Around 2,000 people are treated in Florida each year for possible rabies bites. Unlike the United Kingdom where cases of rabies are very rare, it is endemic throughout most counties of Florida. There are several animal groups that are considered high risk and known to potentially carry the rabies virus in Florida; namely skunks, raccoons, ferrets, bats, otters, bobcats, coyotes, foxes and stray cats and dogs.
Statistically raccoons are the most likely animal to carry the disease followed by bats and foxes. Other animals such as rabbits, hamsters, gerbils, opossums, rats, mice, squirrels, chipmunks, guinea pigs, armadillos and hedgehogs plus fish, reptiles, amphibians and birds rarely catch rabies.
Rabies is usually transmitted by a bite but it can also be caught if saliva from the infected animal gets into an open cut or wound. Any mammal including humans can catch rabies if they are bitten and then potentially pass it on.
Symptoms typically last for 1 to 2 weeks and can include a change in temperament (affection or withdrawal), irritability, aggressiveness, nervousness or loss of fear, sensitivity to light, drooling, convulsions and ultimately paralysis and then finally death from respiratory failure.
However, there is no sure fire way of knowing if a wild animal has rabies so the best advice is not to get too close, or attempt to feed it, stroke it or pick it up. The same applies to stray cats and dogs.
Treatment of Rabies
If you are bitten or suspect saliva may have got into a wound:
- Wash the wound with soap and water for at least 10 minutes to remove as much of the saliva as possible
- Go to your family doctor or the nearest emergency room
- Make sure you can describe the type of animal and where it was so it can be picked up for testing if necessary
If in any doubt, always seek medical advice. Even if the animal that bit you does not have rabies, you may still need a tetanus shot.
Nowadays, the rabies vaccine treatment regime is nowhere near as painful as it used to be and you should recover pretty quickly. Untreated, rabies will attack the nerves and the brain and will likely kill you.

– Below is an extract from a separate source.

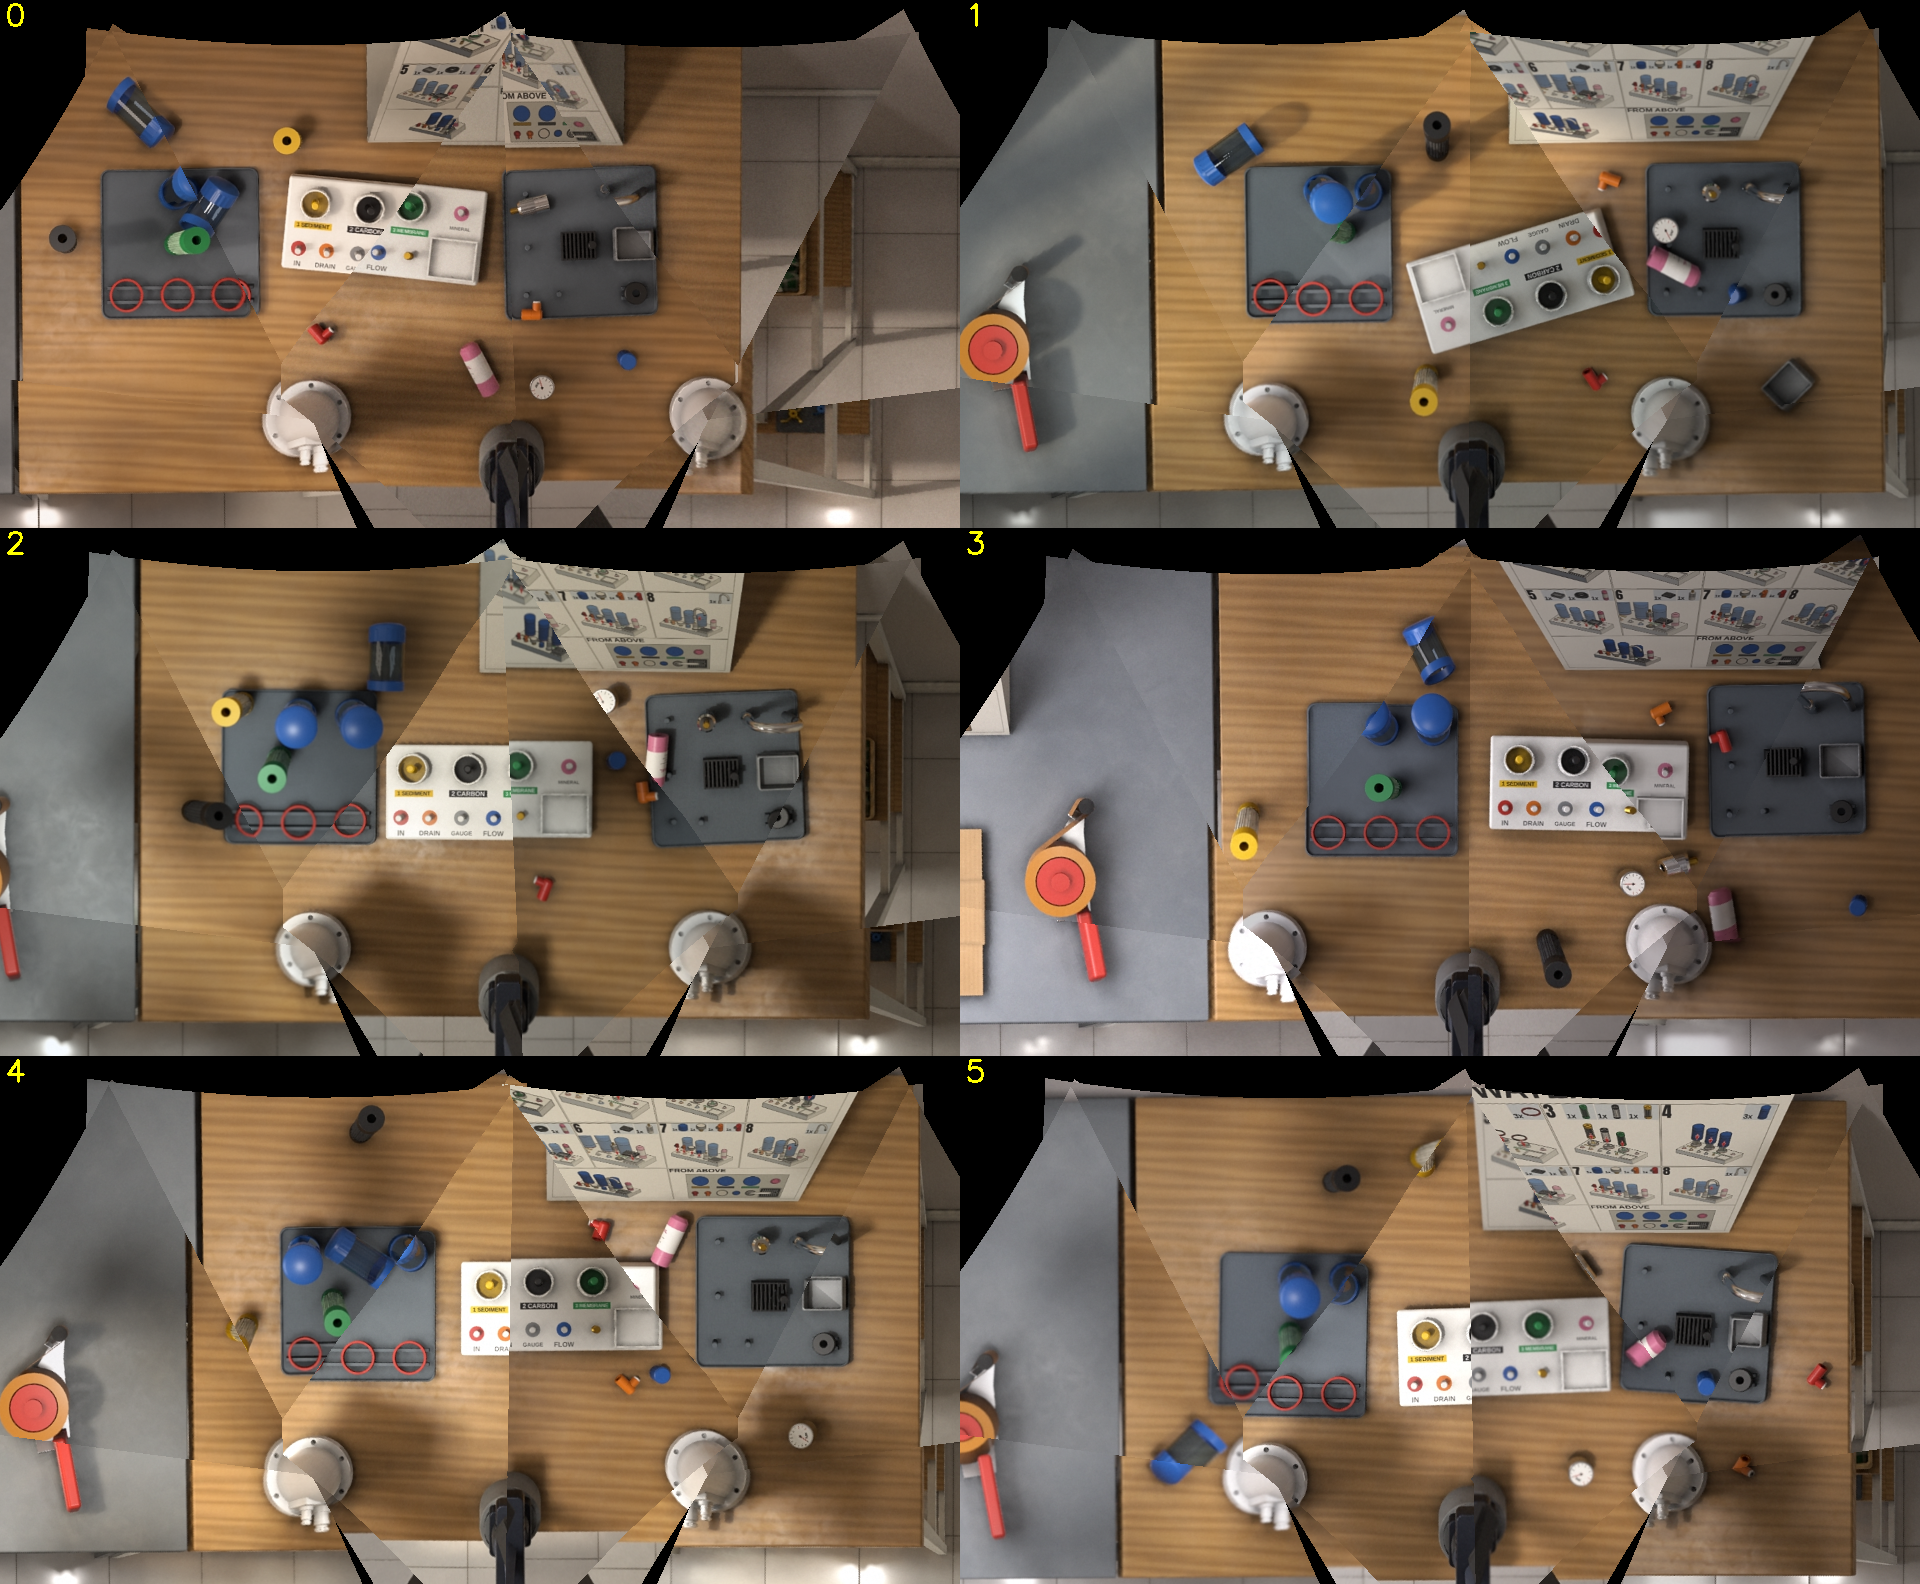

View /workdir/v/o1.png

Early signs of illness in humans are non-specific and include fatigue, headaches, fever, loss of appetite, pain, numbness, nausea, vomiting and diarrhoea. As the illness develops, more severe symptoms may become apparent including anxiety, hyperactivity, disorientation, insomnia, depression, hallucinations, seizure and paralysis.
Statistics of Rabies in Florida
About 60,000 people are bitten by domestic or wild animals in Florida each year. Around half of these are children and most bites are from domestic dogs.
Since records started in 1881, 76 people have died in Florida from rabies but the last known death from human rabies contracted in Florida itself was in 1948. This was before major controls were put in place to enforce the vaccination of all domestic cats, dogs and ferrets.
There is also an oral rabies vaccination (ORV) programme to vaccinate wild animal populations, particularly raccoons, foxes and coyotes using plastic sachets containing the vaccine which are attractive to wild animals. Animals will eat the bait and in doing so receive a vaccination.
Each year there are around 150 recorded cases of animals found to be infected with rabies and nearly 2,000 people are given the post-exposure prophylaxis (PEP) vaccination treatment as a precaution.